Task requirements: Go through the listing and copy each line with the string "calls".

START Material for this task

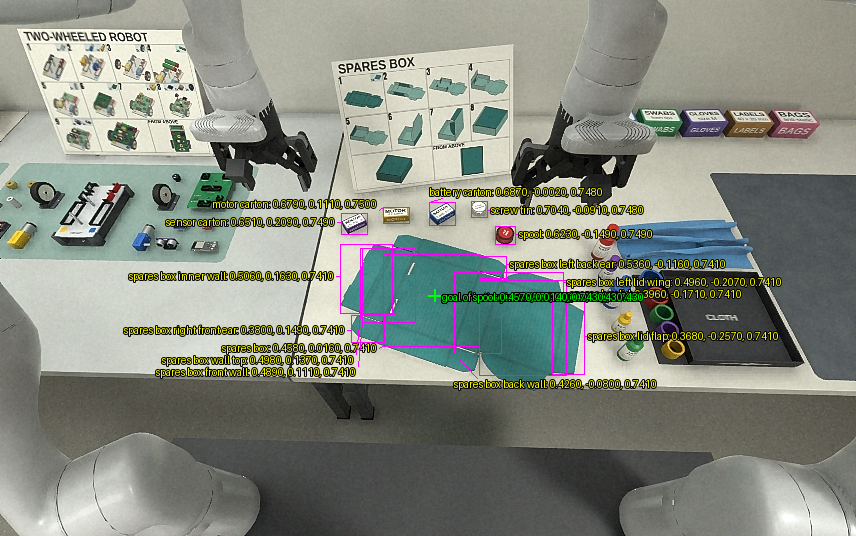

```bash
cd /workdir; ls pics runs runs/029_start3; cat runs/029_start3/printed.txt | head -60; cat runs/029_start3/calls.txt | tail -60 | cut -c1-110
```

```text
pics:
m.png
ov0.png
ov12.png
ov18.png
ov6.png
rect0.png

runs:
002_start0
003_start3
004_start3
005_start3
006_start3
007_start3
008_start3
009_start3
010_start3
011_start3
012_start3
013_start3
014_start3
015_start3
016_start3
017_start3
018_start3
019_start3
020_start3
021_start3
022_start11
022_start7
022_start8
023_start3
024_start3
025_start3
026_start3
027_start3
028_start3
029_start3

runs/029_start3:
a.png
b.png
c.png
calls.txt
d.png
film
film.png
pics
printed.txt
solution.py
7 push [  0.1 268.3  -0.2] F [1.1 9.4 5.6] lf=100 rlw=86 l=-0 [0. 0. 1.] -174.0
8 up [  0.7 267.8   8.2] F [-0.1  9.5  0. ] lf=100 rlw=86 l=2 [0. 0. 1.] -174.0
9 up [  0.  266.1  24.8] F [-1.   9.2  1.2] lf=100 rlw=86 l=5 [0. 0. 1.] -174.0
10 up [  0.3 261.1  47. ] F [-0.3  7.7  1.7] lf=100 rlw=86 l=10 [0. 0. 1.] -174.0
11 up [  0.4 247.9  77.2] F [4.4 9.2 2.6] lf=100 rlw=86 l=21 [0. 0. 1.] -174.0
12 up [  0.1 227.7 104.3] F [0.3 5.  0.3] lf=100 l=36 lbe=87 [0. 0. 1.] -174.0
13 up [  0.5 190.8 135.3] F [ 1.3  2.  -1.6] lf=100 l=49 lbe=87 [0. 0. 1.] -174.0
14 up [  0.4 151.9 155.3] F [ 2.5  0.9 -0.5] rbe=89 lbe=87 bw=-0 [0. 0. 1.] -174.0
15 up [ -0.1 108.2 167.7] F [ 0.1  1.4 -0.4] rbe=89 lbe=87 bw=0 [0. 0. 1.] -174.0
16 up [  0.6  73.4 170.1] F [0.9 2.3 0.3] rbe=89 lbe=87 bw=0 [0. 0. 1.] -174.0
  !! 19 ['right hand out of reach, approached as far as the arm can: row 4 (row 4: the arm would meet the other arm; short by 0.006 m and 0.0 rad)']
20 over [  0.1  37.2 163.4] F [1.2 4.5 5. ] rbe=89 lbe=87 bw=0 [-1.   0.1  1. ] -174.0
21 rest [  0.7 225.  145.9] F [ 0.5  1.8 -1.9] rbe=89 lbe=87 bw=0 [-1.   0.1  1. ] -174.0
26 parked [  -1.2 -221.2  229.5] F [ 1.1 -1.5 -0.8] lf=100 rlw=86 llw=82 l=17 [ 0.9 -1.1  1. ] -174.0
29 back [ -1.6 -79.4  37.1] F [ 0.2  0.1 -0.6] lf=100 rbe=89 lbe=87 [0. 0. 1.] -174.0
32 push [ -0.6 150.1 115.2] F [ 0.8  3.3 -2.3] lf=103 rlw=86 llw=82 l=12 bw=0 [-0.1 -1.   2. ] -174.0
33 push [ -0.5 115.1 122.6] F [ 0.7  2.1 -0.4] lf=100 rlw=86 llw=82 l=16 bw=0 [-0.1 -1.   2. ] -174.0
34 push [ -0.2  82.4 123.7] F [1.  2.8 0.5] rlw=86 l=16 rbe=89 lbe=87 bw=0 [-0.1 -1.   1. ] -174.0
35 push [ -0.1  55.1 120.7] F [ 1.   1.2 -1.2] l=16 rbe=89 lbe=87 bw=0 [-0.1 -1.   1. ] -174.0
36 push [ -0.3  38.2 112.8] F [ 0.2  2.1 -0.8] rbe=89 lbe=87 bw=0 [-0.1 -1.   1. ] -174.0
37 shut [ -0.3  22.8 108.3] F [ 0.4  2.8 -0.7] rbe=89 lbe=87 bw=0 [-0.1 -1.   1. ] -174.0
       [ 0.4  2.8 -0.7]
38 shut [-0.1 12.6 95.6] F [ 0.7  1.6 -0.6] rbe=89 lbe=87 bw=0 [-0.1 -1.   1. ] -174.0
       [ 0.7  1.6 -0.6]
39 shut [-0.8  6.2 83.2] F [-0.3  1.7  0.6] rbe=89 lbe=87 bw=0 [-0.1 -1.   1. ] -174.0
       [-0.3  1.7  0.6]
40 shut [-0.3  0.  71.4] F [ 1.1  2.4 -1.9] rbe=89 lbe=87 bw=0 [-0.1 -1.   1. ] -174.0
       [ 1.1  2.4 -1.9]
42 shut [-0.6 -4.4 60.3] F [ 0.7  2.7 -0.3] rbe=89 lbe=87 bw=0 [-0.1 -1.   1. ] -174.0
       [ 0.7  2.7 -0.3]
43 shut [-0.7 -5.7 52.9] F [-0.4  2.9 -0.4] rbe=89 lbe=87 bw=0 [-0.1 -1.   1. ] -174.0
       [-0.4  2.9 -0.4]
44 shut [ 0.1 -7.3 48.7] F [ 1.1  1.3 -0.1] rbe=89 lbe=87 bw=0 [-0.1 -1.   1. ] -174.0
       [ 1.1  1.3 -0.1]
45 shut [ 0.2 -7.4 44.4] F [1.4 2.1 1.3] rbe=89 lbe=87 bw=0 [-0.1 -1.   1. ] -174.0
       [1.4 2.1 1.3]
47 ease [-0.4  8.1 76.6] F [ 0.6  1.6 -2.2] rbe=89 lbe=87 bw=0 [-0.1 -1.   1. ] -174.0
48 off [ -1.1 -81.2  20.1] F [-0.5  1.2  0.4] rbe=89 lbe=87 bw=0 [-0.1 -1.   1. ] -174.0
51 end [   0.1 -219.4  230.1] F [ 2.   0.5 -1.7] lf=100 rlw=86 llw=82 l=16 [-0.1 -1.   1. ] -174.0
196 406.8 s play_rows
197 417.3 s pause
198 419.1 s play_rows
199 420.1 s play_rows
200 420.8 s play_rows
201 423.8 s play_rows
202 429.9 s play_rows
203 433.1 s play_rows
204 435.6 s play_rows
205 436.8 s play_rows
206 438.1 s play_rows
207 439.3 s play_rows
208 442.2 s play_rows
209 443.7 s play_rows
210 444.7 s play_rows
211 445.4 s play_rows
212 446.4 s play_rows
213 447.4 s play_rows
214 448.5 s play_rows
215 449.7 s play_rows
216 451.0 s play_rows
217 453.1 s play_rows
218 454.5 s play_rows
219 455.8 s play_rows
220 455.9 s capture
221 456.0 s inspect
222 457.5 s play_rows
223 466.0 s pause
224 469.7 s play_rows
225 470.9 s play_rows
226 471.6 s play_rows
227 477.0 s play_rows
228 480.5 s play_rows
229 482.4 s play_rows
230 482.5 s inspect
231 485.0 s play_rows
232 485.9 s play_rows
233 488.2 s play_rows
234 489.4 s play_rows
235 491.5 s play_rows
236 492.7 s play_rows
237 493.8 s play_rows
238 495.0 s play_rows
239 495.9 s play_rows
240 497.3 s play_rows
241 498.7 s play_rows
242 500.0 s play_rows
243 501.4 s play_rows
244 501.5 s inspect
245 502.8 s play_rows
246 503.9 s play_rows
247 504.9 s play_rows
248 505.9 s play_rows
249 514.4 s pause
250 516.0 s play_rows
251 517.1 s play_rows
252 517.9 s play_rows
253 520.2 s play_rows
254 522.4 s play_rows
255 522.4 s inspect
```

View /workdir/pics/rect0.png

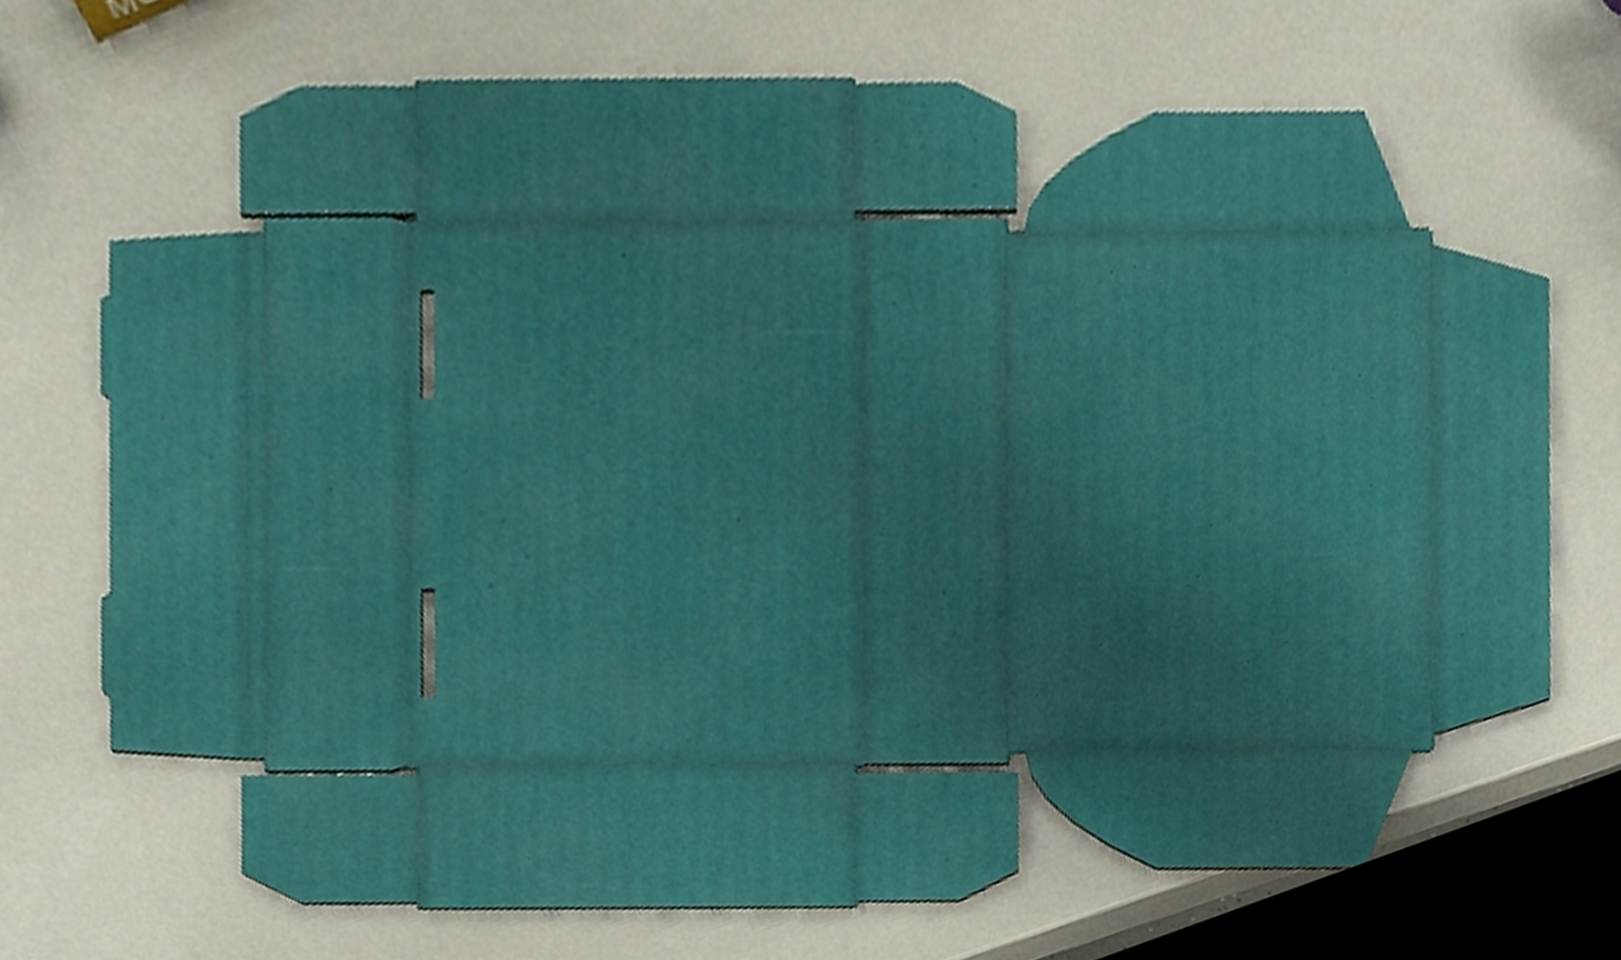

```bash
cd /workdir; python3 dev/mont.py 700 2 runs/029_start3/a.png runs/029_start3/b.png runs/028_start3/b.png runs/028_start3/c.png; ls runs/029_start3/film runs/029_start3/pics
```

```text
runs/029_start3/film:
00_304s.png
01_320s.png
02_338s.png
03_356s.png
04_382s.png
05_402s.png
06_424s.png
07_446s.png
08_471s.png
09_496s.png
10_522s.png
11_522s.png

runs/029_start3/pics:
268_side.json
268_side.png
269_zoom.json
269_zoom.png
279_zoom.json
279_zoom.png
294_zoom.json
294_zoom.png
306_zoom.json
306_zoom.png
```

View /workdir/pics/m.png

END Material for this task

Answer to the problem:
cd /workdir; ls pics runs runs/029_start3; cat runs/029_start3/printed.txt | head -60; cat runs/029_start3/calls.txt | tail -60 | cut -c1-110
calls.txt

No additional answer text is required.